If people want to climb a high mountain, they start from somewhere and take first the way to base camp. There you will spend a night or a few days, perhaps in order to acclimatize themselves to the altitude, send your luggage and plan to exchange route itself with others who are planning the same or a different Tour. And then one day the tour starts to dawn on the summit - in the hope to have made it and arrived to be on a breathtaking view with the feeling. Climbers climb then again to the base camp, so the analogy ends here.
My Forum is a kind of base camp. People come from somewhere and therefore look around. Sort exchange their thoughts, have climbed out, that the mountain already, with which to prepare for their climb. Man prepares for an arduous journey also considering contingencies, packaged together in a figurative sense, his belongings - and raises more or less covetous eyes gene summit yet almost tangible level.
have this base camp, I set myself now for three years. I have come many to see and some I have some time in this base camp, I changed again and again - even about it, why had not the time for the summit and the fact that here the view it is quite nice - so somewhere in half height.
I remember one that was already years before I arrived at base camp and a Ascent to the summit never took into consideration. Eventually he left the forum and I've lost contact (he should be fine but I've heard). In other permanent campers in this camp I adopted and hot new welcome and congratulate those who break the night on their way to the summit. I get their feedback on the steep and sometimes rocky road, do courage and read from a distance of prospects that are opening up "up there".
I have established myself, somewhere in nowhere. A base camp is really not a place for permanent residence - and now someone has again started his tour gene summit, someone with whom I was always in loose contact again - another one of Basislagerzögerling I - and I feel forsaken me, it gives me a stab in the heart. I wish him all the best, that his path will continue along the more constant and deliberate, as I have seen his stay in between.
My tent is no house, no permanent residence, no matter how often I want to tell myself. It is a base camp - not in the valley and not on the mountain, only when you look down you might think the summit had been reached.
I'll wave to which it dares you and me is sad, lost his heart - to myself With the leaden weights of the doubt on his feet I do not follow you. I'll stay a while here, in the temporary, and hope that someday my Daybreak comes when I can break even.
My Forum is a kind of base camp. People come from somewhere and therefore look around. Sort exchange their thoughts, have climbed out, that the mountain already, with which to prepare for their climb. Man prepares for an arduous journey also considering contingencies, packaged together in a figurative sense, his belongings - and raises more or less covetous eyes gene summit yet almost tangible level.
have this base camp, I set myself now for three years. I have come many to see and some I have some time in this base camp, I changed again and again - even about it, why had not the time for the summit and the fact that here the view it is quite nice - so somewhere in half height.
I remember one that was already years before I arrived at base camp and a Ascent to the summit never took into consideration.

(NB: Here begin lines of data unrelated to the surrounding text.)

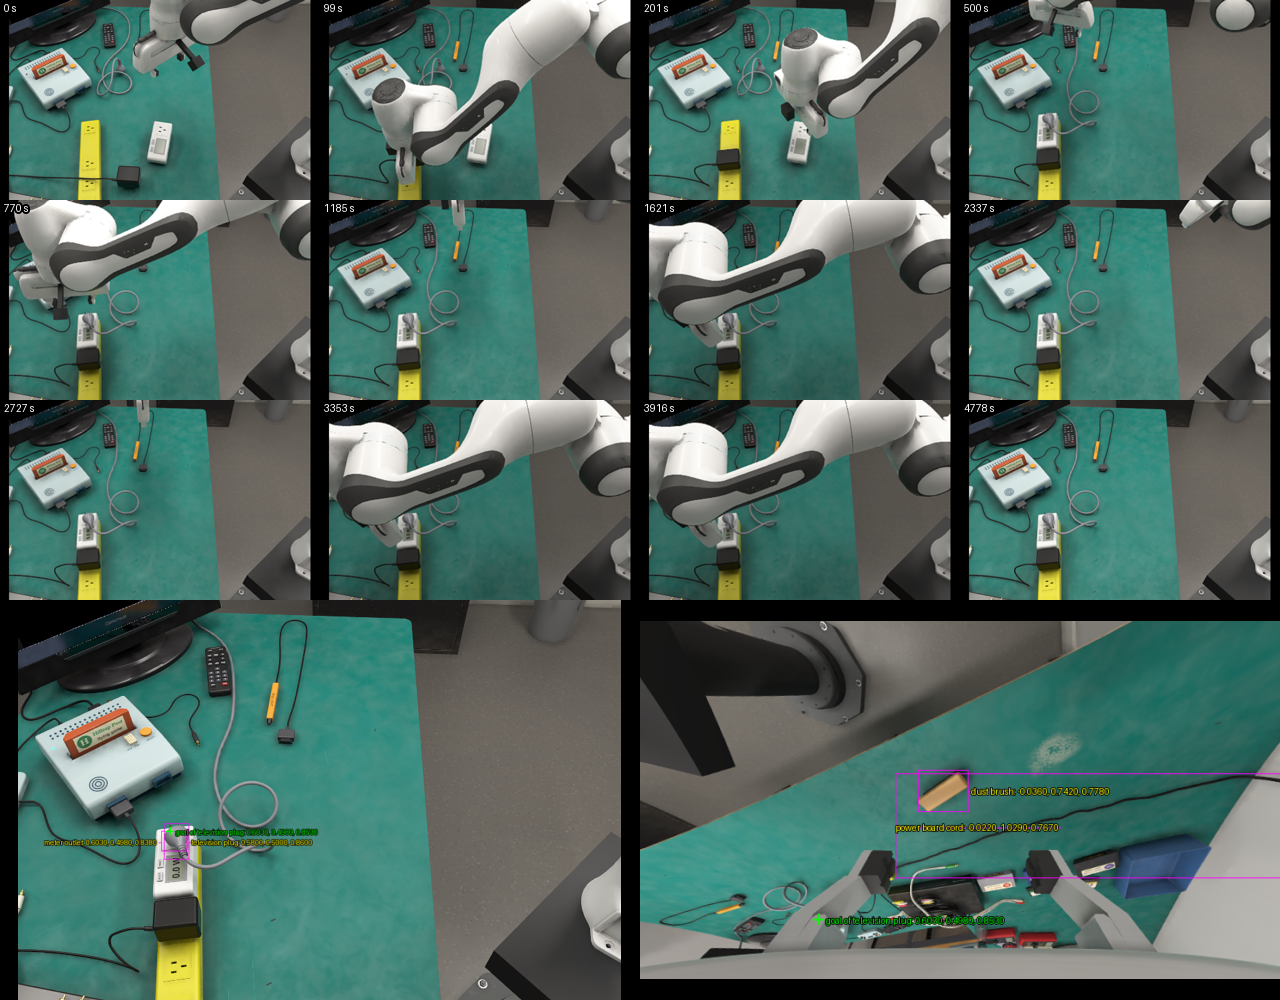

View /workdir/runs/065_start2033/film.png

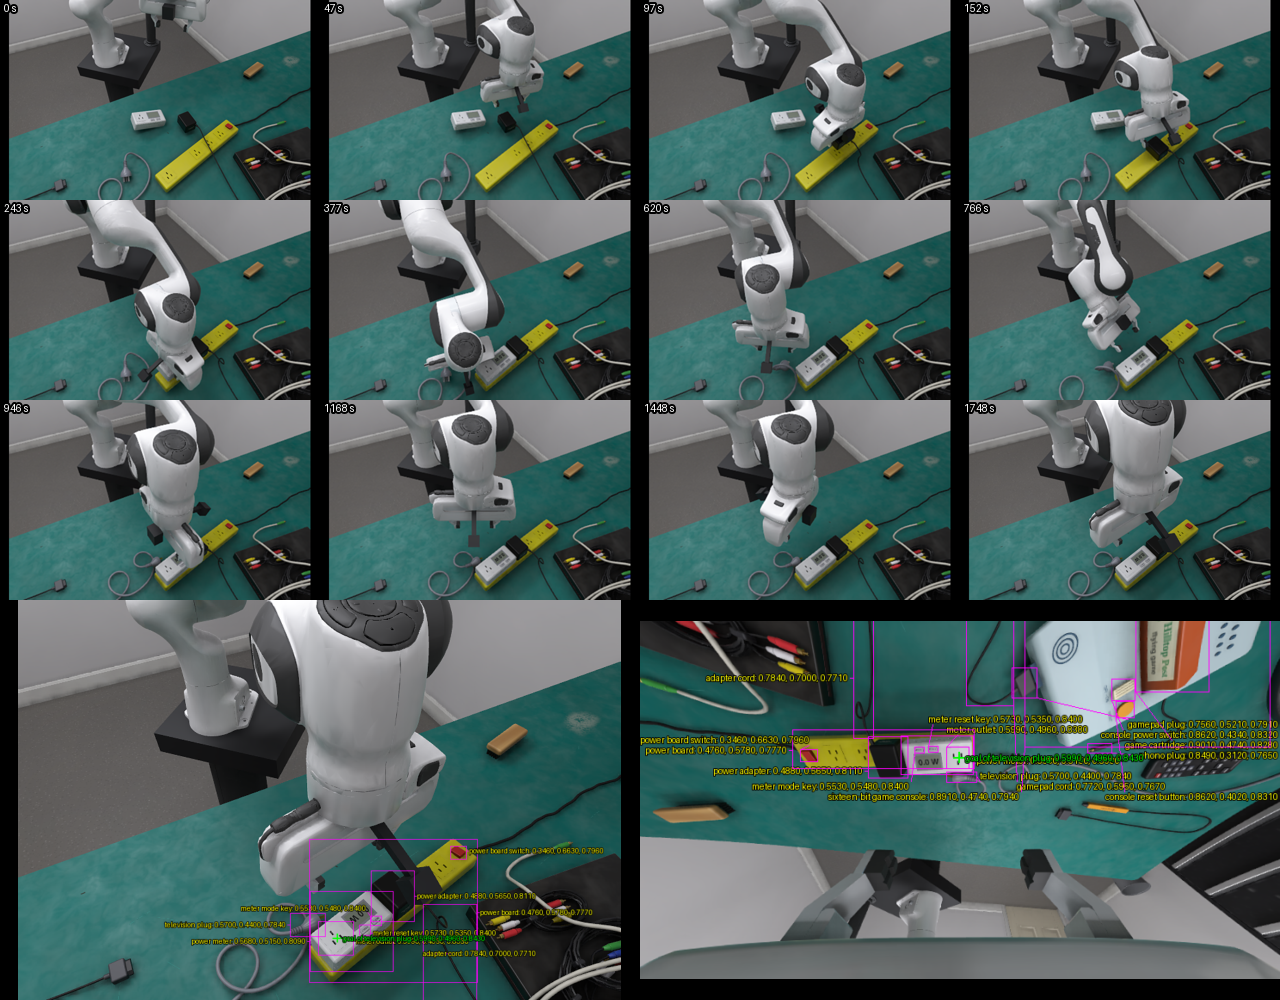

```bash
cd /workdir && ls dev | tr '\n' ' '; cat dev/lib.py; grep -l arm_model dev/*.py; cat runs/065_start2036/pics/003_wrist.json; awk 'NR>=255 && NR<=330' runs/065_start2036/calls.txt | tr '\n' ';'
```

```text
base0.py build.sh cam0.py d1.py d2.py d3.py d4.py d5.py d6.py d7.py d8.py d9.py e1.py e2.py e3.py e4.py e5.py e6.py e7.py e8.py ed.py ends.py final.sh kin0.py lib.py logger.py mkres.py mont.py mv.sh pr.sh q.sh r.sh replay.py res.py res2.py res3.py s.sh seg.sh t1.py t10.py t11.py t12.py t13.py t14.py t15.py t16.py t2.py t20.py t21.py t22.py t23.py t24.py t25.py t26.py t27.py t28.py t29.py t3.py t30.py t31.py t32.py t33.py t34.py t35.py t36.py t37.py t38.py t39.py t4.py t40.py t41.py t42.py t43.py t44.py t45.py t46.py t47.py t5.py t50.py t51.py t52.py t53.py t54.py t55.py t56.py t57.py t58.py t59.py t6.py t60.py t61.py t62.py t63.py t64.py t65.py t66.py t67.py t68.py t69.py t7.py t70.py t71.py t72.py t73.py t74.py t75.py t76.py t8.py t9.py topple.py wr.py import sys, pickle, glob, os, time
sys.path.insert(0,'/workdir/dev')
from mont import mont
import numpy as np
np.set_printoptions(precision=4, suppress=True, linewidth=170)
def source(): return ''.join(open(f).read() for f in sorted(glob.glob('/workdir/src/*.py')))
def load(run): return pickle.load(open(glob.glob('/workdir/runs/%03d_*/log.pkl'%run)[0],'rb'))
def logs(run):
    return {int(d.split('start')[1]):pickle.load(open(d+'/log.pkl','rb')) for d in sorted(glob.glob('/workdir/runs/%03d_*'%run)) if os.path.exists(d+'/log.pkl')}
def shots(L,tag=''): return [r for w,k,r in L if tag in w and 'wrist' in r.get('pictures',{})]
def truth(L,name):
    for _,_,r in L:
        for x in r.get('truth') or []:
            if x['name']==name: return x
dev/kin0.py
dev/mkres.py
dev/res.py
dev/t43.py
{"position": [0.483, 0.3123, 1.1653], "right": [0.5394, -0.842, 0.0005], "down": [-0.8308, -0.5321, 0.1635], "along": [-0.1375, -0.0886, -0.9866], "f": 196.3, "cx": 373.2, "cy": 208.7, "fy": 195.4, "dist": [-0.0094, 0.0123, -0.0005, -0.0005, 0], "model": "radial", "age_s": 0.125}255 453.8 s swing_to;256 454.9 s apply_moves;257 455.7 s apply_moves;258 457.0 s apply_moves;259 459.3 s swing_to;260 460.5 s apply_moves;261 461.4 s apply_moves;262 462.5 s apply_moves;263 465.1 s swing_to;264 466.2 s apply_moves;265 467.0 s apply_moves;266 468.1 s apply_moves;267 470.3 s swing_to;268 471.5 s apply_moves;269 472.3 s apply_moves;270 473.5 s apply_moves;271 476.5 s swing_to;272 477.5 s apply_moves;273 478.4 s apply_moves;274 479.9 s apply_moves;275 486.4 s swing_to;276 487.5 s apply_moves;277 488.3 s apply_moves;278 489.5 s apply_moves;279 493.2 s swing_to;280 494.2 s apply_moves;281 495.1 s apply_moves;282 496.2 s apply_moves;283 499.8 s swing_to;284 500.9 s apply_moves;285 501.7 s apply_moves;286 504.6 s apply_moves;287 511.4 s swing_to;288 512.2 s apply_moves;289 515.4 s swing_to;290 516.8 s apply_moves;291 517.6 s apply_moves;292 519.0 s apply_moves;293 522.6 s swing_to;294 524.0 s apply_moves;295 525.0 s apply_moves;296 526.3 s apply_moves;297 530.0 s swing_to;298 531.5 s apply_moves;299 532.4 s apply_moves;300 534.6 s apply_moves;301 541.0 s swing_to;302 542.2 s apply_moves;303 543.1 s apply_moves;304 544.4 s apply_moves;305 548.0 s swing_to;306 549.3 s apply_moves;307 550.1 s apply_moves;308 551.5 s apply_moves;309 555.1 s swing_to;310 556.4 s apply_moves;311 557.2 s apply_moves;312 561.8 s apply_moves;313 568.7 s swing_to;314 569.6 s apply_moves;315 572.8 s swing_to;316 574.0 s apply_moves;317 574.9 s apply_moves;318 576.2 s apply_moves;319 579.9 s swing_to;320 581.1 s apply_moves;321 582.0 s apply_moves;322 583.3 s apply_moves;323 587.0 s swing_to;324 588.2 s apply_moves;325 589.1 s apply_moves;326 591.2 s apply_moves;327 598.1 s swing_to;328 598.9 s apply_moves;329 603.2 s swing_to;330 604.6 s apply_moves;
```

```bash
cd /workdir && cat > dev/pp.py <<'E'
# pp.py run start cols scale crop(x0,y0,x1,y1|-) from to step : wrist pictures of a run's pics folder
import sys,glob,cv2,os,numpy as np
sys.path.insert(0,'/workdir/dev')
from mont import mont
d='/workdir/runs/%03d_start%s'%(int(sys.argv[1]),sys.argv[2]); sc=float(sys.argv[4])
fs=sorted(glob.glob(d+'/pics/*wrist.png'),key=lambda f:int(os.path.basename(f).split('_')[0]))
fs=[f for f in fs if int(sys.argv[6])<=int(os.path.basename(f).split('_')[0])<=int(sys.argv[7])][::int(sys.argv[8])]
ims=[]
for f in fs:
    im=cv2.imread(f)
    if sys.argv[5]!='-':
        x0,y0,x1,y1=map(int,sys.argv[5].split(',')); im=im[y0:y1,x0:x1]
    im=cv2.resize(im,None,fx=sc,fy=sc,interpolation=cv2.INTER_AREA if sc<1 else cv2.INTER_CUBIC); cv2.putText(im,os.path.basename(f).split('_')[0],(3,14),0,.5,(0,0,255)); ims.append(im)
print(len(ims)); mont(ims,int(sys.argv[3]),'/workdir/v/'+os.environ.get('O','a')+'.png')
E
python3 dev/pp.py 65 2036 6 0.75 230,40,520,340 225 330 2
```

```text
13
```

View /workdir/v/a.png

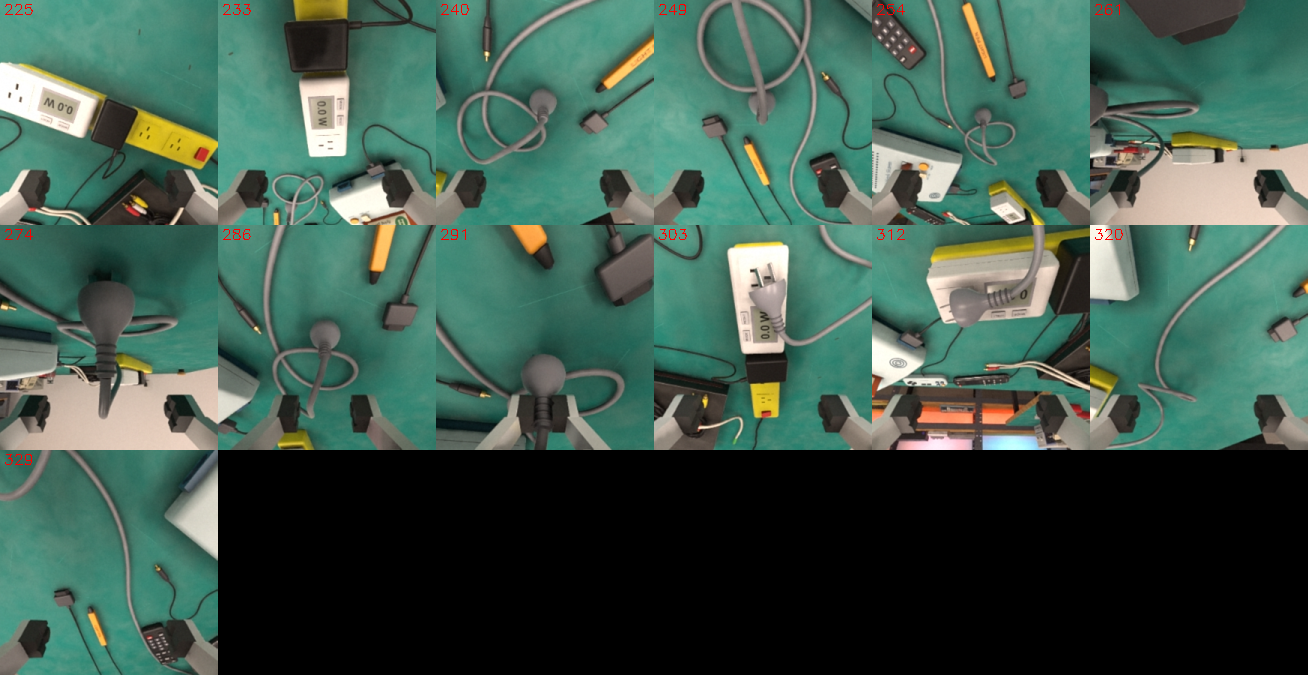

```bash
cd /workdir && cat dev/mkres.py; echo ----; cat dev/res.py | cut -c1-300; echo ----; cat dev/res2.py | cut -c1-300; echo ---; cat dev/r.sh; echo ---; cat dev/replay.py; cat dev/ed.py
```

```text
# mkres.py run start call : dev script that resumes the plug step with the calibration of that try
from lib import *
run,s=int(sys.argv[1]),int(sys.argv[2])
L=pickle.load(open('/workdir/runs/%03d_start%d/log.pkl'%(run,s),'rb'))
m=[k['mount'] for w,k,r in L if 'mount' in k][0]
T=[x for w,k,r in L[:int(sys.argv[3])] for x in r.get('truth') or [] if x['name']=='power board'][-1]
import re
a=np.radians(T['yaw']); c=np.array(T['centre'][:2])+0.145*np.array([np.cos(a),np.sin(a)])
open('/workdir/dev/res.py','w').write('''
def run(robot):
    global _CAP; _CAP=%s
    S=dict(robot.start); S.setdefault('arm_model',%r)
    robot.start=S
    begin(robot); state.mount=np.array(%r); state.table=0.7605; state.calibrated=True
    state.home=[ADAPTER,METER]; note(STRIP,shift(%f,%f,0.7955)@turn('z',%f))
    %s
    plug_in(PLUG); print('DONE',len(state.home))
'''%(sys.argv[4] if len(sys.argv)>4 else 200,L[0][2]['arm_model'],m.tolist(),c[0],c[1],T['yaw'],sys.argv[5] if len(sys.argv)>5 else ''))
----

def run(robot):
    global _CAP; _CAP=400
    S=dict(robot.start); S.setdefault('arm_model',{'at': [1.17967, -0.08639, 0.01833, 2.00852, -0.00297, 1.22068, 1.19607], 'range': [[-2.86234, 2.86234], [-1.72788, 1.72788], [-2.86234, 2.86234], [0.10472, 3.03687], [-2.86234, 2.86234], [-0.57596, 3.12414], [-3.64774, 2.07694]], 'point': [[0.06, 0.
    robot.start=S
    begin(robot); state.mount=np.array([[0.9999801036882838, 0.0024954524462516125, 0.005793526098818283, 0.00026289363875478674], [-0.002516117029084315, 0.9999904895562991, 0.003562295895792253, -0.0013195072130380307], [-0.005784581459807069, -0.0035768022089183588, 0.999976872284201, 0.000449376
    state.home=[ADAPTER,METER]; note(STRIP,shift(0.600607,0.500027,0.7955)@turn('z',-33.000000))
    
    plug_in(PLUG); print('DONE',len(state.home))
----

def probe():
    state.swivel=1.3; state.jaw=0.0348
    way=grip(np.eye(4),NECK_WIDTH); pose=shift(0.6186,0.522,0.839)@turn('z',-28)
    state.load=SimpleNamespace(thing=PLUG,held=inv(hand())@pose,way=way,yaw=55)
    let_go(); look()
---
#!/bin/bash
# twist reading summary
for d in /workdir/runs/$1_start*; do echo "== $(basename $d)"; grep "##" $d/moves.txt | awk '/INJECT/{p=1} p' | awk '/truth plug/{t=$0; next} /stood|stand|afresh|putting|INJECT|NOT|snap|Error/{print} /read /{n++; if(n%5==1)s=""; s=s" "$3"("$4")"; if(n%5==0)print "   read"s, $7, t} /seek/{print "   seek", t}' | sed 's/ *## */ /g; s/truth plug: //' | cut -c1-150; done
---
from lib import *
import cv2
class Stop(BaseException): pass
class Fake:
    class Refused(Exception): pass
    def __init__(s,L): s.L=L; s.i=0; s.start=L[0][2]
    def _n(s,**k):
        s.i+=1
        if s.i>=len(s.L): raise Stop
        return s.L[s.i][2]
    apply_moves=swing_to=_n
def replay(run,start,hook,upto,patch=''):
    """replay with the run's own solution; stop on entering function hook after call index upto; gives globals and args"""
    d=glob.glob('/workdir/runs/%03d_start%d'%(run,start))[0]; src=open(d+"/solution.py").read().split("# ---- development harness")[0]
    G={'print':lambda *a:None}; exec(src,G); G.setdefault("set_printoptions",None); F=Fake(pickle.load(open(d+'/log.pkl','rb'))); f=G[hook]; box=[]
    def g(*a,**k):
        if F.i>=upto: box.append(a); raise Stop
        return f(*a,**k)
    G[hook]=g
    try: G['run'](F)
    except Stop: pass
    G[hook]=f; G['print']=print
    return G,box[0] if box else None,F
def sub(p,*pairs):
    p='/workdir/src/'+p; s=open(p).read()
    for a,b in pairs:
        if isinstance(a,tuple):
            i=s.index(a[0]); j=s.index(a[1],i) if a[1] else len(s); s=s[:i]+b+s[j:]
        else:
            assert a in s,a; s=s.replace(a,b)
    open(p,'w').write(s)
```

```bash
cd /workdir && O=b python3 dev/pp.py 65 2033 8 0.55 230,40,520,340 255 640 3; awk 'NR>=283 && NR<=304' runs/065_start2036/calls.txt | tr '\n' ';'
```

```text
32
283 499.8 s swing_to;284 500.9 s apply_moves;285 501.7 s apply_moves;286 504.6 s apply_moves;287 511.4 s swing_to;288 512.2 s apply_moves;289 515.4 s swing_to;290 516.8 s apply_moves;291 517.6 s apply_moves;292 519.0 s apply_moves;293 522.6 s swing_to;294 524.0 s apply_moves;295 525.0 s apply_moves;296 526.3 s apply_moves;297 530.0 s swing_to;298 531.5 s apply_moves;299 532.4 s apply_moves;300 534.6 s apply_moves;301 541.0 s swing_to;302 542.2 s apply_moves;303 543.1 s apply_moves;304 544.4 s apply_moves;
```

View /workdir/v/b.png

Eventually he left the forum and I've lost contact (he should be fine but I've heard). In other permanent campers in this camp I adopted and hot new welcome and congratulate those who break the night on their way to the summit. I get their feedback on the steep and sometimes rocky road, do courage and read from a distance of prospects that are opening up "up there".
I have established myself, somewhere in nowhere. A base camp is really not a place for permanent residence - and now someone has again started his tour gene summit, someone with whom I was always in loose contact again - another one of Basislagerzögerling I - and I feel forsaken me, it gives me a stab in the heart. I wish him all the best, that his path will continue along the more constant and deliberate, as I have seen his stay in between.
My tent is no house, no permanent residence, no matter how often I want to tell myself. It is a base camp - not in the valley and not on the mountain, only when you look down you might think the summit had been reached.
I'll wave to which it dares you and me is sad, lost his heart - to myself With the leaden weights of the doubt on his feet I do not follow you. I'll stay a while here, in the temporary, and hope that someday my Daybreak comes when I can break even.